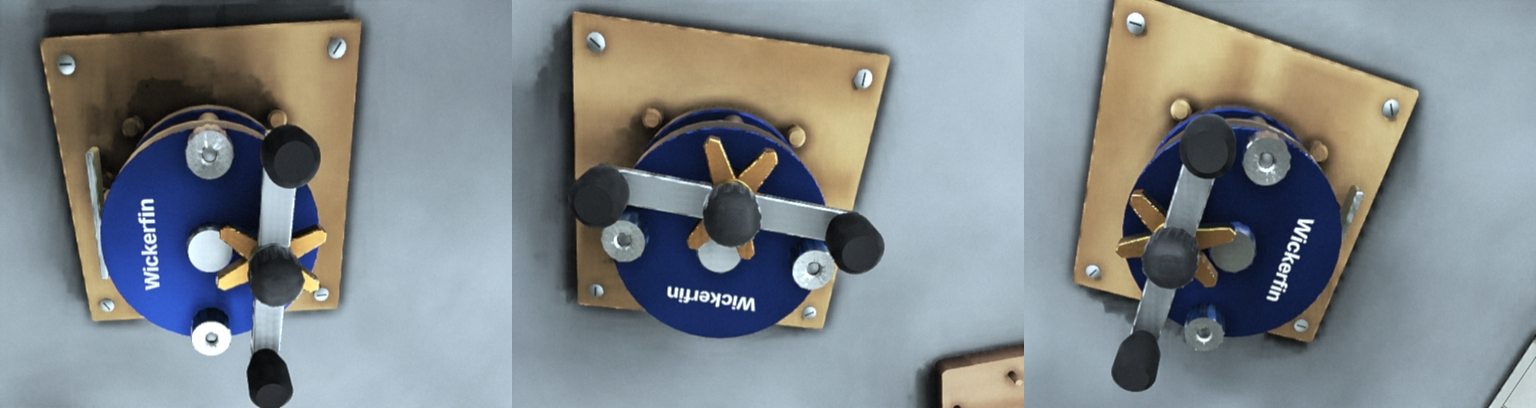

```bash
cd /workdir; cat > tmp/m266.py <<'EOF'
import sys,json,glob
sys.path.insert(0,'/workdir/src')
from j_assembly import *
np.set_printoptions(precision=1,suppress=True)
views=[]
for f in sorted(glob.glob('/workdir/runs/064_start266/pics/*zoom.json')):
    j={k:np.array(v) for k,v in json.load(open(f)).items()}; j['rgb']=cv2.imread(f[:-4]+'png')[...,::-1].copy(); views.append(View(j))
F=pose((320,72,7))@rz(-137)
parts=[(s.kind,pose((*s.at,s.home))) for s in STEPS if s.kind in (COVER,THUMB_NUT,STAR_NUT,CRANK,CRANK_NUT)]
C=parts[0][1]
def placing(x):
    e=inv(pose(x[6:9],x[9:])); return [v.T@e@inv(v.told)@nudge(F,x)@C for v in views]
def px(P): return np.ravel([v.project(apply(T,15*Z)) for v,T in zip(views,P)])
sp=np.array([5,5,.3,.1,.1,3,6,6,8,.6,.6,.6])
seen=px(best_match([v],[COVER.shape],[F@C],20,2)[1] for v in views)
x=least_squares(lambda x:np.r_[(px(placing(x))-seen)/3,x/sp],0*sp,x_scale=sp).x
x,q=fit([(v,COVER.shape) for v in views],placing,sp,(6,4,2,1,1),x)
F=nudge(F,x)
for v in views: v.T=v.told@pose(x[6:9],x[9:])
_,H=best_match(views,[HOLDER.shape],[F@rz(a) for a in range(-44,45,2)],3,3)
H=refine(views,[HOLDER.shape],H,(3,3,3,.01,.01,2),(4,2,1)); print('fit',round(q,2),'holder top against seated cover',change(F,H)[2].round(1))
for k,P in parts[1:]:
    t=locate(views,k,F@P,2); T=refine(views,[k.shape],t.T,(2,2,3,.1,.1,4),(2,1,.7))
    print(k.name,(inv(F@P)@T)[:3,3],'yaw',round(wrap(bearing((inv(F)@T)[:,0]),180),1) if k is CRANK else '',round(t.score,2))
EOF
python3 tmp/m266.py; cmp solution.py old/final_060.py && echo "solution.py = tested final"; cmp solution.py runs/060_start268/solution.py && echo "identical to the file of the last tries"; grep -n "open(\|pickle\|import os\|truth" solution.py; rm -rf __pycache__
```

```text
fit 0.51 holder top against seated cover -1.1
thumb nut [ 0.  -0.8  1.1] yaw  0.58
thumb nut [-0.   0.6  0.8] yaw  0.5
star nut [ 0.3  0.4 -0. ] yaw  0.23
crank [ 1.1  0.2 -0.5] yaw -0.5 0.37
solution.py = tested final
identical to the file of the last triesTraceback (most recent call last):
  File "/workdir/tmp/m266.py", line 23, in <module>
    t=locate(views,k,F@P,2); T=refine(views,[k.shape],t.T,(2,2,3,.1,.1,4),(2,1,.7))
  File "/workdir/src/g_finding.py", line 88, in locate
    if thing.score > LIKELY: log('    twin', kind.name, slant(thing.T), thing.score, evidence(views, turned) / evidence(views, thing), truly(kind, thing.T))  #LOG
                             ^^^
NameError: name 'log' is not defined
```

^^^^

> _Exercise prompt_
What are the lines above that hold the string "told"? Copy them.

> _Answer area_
    e=inv(pose(x[6:9],x[9:])); return [v.T@e@inv(v.told)@nudge(F,x)@C for v in views]
for v in views: v.T=v.told@pose(x[6:9],x[9:])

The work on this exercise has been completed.